Funds, Commercials Narrow Cattle Position Gap

For the second straight week, large commodity investment funds, called managed money, cut their net long live cattle positions as commercial traders covered their short positions.

The Commodity Futures Trading Commission Friday reported the outstanding positions of various traders as of Tuesday, revealing the latest moves of those two trader groups.

Managed money’s new net long live cattle position was 26,623 contracts, down 6,221, or 18.9%, from 32,844 the previous week.  This takes them to their lowest net long position since the week ended March 8 when it was 25,686 contracts.

Commercial traders, those who theoretically could make or take delivery of a futures contract, adjusted their new net short position to 71,771 contracts, down 6,277, or 8.04%, from 78,048 the previous week.  This was their lowest net short position since the week ended March 8 when it was 65,343 contracts.

The CFTC reported that managed money arrived at its new position by liquidating 1,692 long positions and adding 4,529 short positions while unwinding 4,544 spread positions.  This left them representing 21.2% of total long open interest and 11.8% of total short open interest.

Commercial traders got to their new net short position by adding 2,833 long positions and covering 3,444 short positions, leaving them in control of 18.1% of total long open interest and 43.5% of total short open interest.

Total live cattle open interest for the week declined 11,104 contracts, or 3.77%, to 283,260 from 294,364, according to CME Group statistics.

During the latest CFTC week, the most-active Jun contract dropped and made a new swing low at $130.20 per cwt on Tuesday, April 5.  Daily closes dropped $4.18, or 3.10%, to $130.67 from $134.85 as the contract continued its slide from the March 17 high of $141.90.

 

MANAGED MONEY, COMMERCIALS SWAP CORN POSITIONS

 

Managed money and commercial traders swapped net corn positions in the week ended Tuesday with managed money now being more short than commercials.

Managed money’s new net short corn position was 175,604 contracts, up 59,102, or 50.7%, from 116,502.

Commercial traders’ new net short corn position was 150,960, down 62,283, or 29.2%, from 213,243 the previous week.

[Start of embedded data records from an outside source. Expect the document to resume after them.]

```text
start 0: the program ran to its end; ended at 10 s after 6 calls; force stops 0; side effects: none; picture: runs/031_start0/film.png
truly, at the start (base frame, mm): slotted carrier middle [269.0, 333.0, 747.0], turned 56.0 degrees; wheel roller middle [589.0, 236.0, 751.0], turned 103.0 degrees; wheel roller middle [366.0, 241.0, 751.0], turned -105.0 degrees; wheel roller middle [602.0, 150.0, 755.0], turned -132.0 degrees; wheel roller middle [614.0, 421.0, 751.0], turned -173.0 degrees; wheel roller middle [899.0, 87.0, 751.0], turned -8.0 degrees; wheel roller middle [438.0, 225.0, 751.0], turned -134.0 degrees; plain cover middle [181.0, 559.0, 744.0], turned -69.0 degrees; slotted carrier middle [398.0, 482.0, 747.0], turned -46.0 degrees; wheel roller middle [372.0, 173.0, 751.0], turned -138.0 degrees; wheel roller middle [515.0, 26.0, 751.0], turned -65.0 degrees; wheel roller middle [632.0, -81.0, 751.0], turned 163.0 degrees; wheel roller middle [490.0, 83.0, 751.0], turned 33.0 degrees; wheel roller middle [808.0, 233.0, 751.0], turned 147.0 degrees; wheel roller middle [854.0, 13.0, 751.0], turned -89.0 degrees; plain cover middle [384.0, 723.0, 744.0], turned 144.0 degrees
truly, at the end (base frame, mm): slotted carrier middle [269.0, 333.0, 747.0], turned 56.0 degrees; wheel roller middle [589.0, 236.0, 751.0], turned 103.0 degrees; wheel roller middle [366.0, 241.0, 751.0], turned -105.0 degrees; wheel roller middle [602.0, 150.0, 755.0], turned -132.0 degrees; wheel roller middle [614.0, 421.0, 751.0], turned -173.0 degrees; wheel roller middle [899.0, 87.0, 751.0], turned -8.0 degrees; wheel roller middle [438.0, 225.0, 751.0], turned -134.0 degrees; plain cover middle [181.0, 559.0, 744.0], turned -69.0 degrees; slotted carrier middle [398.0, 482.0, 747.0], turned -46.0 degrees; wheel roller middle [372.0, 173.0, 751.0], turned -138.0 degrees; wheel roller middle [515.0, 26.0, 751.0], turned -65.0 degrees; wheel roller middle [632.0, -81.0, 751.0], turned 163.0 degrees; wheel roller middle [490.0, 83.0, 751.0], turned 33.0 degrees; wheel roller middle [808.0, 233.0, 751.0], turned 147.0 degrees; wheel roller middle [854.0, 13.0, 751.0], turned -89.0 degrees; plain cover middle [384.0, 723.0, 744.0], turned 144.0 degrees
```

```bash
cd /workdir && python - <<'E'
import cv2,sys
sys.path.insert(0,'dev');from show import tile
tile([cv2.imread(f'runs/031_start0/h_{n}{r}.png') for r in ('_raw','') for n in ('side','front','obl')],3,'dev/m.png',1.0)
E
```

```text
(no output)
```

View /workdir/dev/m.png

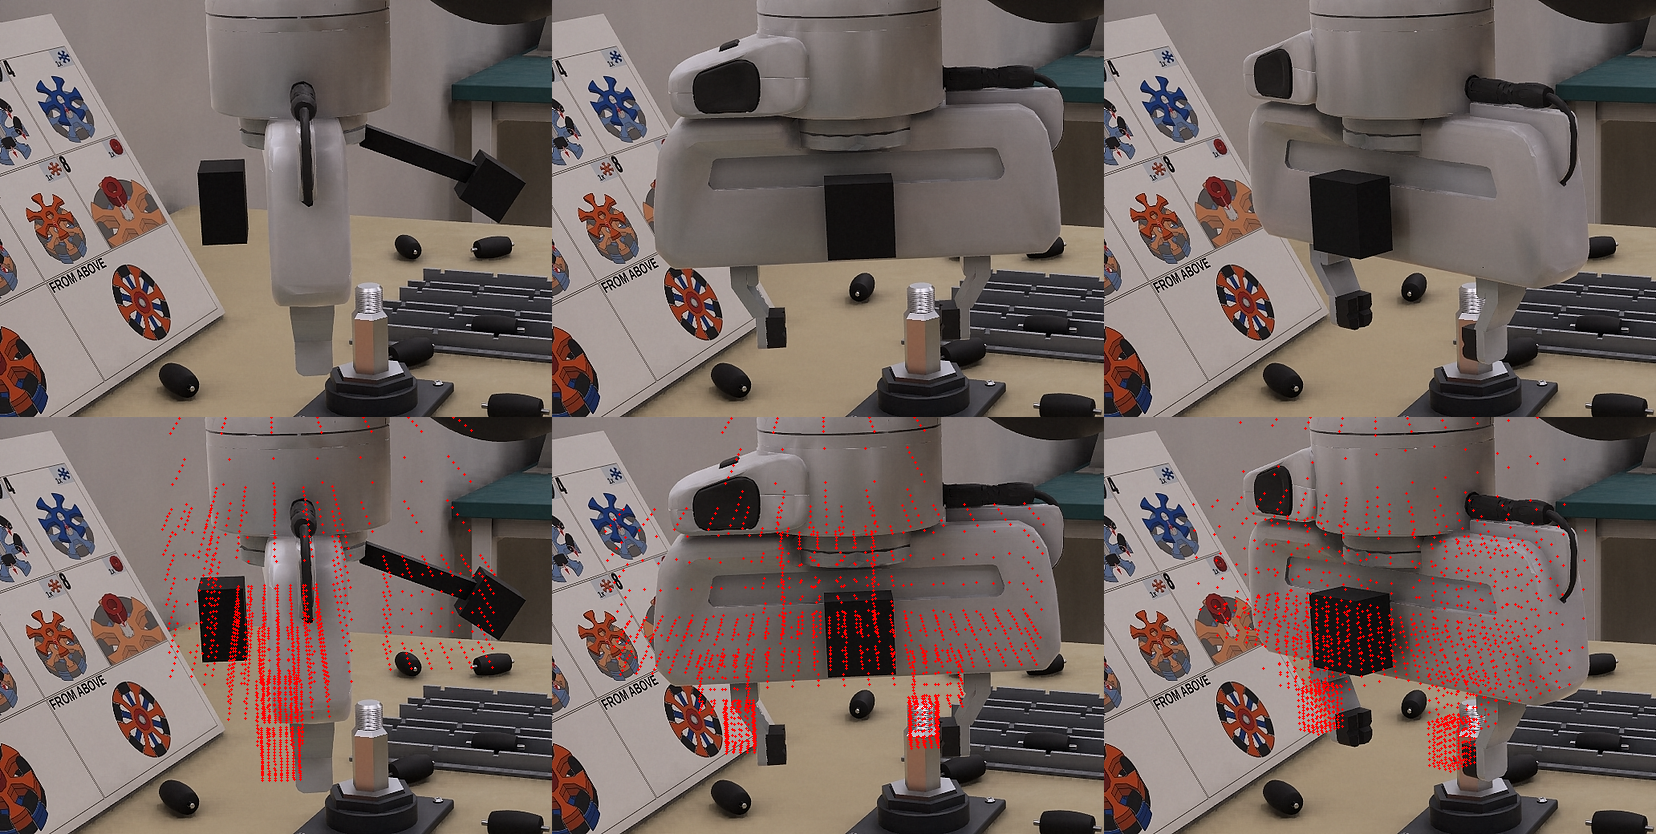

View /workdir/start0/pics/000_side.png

The CFTC said managed money arrived at its new net short position by liquidating 14,467 long positions and adding 44,635 short positions while adding 16,376 spread positions.  This left them representing 10.3% of total long open interest and 22.5% of total short open interest.

Commercial traders arrived at their new net short position by adding 59,083 new long positions and covering 3,200 short positions, leaving them in control of 27.1% of total long open interest and 37.5% of total short open interest.

Total open interest during the week rose to 1.440 million contracts from 1.329 million, a gain of 111,420, or 8.38%.

During the latest reporting week, the most-active May contract set a new swing high and low, beginning with the March 29 close of $3.73 a bushel, rising to the swing high of $3.74 on March 30 and dropping to the swing low of $3.47 ¼ on April 1.  It closed at $3.56 ¾ on Apr. 5.

 

CASH CATTLE TRADE HIGHER

 

Cash cattle business was reported in the Plains last week at $132 per cwt up to $136 on a live basis with most around $133 to $134, steady to up $2.  In dressed markets, cattle traded at a steady $214 to $216.

The USDA’s choice cutout price Friday was up $0.18 per cwt at $214.80, and select was off $0.54 at $205.25.  The choice/select spread widened to $9.55 from $8.98 as 92 loads of fabricated product were sold into the spot market.

The CME Feeder Cattle Index for the seven days ended Thursday was $158.48 per cwt, down $0.14.  This compares with the Apr CME settlement Friday of $155.90, up $1.75.